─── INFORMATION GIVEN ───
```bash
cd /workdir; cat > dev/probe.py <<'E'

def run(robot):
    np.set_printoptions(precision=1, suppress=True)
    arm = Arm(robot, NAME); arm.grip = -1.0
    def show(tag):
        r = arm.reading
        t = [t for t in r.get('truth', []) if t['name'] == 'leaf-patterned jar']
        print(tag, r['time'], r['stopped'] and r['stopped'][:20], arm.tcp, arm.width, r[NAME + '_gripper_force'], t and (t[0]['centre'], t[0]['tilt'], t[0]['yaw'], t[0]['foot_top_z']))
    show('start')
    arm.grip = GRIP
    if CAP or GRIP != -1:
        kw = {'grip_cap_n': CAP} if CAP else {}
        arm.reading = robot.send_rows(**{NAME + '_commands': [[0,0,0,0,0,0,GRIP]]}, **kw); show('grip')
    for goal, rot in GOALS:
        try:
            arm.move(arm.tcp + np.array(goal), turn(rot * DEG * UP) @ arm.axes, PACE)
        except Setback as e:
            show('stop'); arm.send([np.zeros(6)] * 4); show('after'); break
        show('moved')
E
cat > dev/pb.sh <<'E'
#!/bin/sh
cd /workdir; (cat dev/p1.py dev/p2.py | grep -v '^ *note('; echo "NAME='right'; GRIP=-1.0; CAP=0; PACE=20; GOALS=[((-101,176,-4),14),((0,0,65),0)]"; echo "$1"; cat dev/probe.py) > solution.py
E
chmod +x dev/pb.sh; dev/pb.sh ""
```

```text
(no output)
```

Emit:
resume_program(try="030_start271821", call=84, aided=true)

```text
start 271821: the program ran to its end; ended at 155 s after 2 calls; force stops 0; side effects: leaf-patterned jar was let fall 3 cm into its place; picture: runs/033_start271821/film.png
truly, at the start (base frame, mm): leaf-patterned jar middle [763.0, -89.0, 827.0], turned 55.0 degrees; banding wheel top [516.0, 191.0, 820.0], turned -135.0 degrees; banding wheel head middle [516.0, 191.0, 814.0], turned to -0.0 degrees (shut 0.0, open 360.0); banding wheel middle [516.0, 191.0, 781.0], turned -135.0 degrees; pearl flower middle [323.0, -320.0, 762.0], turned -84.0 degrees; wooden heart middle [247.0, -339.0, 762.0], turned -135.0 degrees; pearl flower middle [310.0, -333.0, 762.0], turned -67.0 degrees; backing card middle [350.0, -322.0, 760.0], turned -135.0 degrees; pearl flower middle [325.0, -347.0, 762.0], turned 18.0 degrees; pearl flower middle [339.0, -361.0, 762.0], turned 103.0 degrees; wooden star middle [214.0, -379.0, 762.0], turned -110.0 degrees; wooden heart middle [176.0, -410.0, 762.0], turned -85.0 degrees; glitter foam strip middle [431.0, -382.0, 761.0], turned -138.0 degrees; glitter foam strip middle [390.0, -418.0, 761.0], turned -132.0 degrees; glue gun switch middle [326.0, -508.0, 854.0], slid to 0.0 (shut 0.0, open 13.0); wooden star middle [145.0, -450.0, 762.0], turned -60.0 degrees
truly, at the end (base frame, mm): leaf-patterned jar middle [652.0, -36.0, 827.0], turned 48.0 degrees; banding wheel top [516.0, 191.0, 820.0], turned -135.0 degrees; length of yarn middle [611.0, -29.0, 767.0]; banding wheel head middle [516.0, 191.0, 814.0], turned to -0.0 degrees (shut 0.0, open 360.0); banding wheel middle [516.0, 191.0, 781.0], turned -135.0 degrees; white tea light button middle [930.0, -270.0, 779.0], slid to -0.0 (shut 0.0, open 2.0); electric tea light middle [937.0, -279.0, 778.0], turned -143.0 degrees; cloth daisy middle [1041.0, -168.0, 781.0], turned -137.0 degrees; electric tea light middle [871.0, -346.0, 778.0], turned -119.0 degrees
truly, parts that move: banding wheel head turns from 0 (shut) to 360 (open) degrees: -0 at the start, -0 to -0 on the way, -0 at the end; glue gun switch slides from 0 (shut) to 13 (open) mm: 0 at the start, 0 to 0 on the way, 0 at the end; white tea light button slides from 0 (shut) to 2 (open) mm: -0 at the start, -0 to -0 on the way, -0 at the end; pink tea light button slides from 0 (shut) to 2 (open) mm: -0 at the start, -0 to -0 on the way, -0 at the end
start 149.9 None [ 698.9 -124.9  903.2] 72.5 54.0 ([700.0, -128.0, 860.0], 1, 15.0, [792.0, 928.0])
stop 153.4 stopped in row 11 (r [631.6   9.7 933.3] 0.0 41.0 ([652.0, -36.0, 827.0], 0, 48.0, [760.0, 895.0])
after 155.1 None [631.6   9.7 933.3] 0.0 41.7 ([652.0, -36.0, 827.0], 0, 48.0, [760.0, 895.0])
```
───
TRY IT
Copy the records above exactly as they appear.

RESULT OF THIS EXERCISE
```bash
cd /workdir; cat > dev/probe.py <<'E'

def run(robot):
    np.set_printoptions(precision=1, suppress=True)
    arm = Arm(robot, NAME); arm.grip = -1.0
    def show(tag):
        r = arm.reading
        t = [t for t in r.get('truth', []) if t['name'] == 'leaf-patterned jar']
        print(tag, r['time'], r['stopped'] and r['stopped'][:20], arm.tcp, arm.width, r[NAME + '_gripper_force'], t and (t[0]['centre'], t[0]['tilt'], t[0]['yaw'], t[0]['foot_top_z']))
    show('start')
    arm.grip = GRIP
    if CAP or GRIP != -1:
        kw = {'grip_cap_n': CAP} if CAP else {}
        arm.reading = robot.send_rows(**{NAME + '_commands': [[0,0,0,0,0,0,GRIP]]}, **kw); show('grip')
    for goal, rot in GOALS:
        try:
            arm.move(arm.tcp + np.array(goal), turn(rot * DEG * UP) @ arm.axes, PACE)
        except Setback as e:
            show('stop'); arm.send([np.zeros(6)] * 4); show('after'); break
        show('moved')
E
cat > dev/pb.sh <<'E'
#!/bin/sh
cd /workdir; (cat dev/p1.py dev/p2.py | grep -v '^ *note('; echo "NAME='right'; GRIP=-1.0; CAP=0; PACE=20; GOALS=[((-101,176,-4),14),((0,0,65),0)]"; echo "$1"; cat dev/probe.py) > solution.py
E
chmod +x dev/pb.sh; dev/pb.sh ""
```

```text
(no output)
```

Emit:
resume_program(try="030_start271821", call=84, aided=true)

```text
start 271821: the program ran to its end; ended at 155 s after 2 calls; force stops 0; side effects: leaf-patterned jar was let fall 3 cm into its place; picture: runs/033_start271821/film.png
truly, at the start (base frame, mm): leaf-patterned jar middle [763.0, -89.0, 827.0], turned 55.0 degrees; banding wheel top [516.0, 191.0, 820.0], turned -135.0 degrees; banding wheel head middle [516.0, 191.0, 814.0], turned to -0.0 degrees (shut 0.0, open 360.0); banding wheel middle [516.0, 191.0, 781.0], turned -135.0 degrees; pearl flower middle [323.0, -320.0, 762.0], turned -84.0 degrees; wooden heart middle [247.0, -339.0, 762.0], turned -135.0 degrees; pearl flower middle [310.0, -333.0, 762.0], turned -67.0 degrees; backing card middle [350.0, -322.0, 760.0], turned -135.0 degrees; pearl flower middle [325.0, -347.0, 762.0], turned 18.0 degrees; pearl flower middle [339.0, -361.0, 762.0], turned 103.0 degrees; wooden star middle [214.0, -379.0, 762.0], turned -110.0 degrees; wooden heart middle [176.0, -410.0, 762.0], turned -85.0 degrees; glitter foam strip middle [431.0, -382.0, 761.0], turned -138.0 degrees; glitter foam strip middle [390.0, -418.0, 761.0], turned -132.0 degrees; glue gun switch middle [326.0, -508.0, 854.0], slid to 0.0 (shut 0.0, open 13.0); wooden star middle [145.0, -450.0, 762.0], turned -60.0 degrees
truly, at the end (base frame, mm): leaf-patterned jar middle [652.0, -36.0, 827.0], turned 48.0 degrees; banding wheel top [516.0, 191.0, 820.0], turned -135.0 degrees; length of yarn middle [611.0, -29.0, 767.0]; banding wheel head middle [516.0, 191.0, 814.0], turned to -0.0 degrees (shut 0.0, open 360.0); banding wheel middle [516.0, 191.0, 781.0], turned -135.0 degrees; white tea light button middle [930.0, -270.0, 779.0], slid to -0.0 (shut 0.0, open 2.0); electric tea light middle [937.0, -279.0, 778.0], turned -143.0 degrees; cloth daisy middle [1041.0, -168.0, 781.0], turned -137.0 degrees; electric tea light middle [871.0, -346.0, 778.0], turned -119.0 degrees
truly, parts that move: banding wheel head turns from 0 (shut) to 360 (open) degrees: -0 at the start, -0 to -0 on the way, -0 at the end; glue gun switch slides from 0 (shut) to 13 (open) mm: 0 at the start, 0 to 0 on the way, 0 at the end; white tea light button slides from 0 (shut) to 2 (open) mm: -0 at the start, -0 to -0 on the way, -0 at the end; pink tea light button slides from 0 (shut) to 2 (open) mm: -0 at the start, -0 to -0 on the way, -0 at the end
start 149.9 None [ 698.9 -124.9  903.2] 72.5 54.0 ([700.0, -128.0, 860.0], 1, 15.0, [792.0, 928.0])
stop 153.4 stopped in row 11 (r [631.6   9.7 933.3] 0.0 41.0 ([652.0, -36.0, 827.0], 0, 48.0, [760.0, 895.0])
after 155.1 None [631.6   9.7 933.3] 0.0 41.7 ([652.0, -36.0, 827.0], 0, 48.0, [760.0, 895.0])
```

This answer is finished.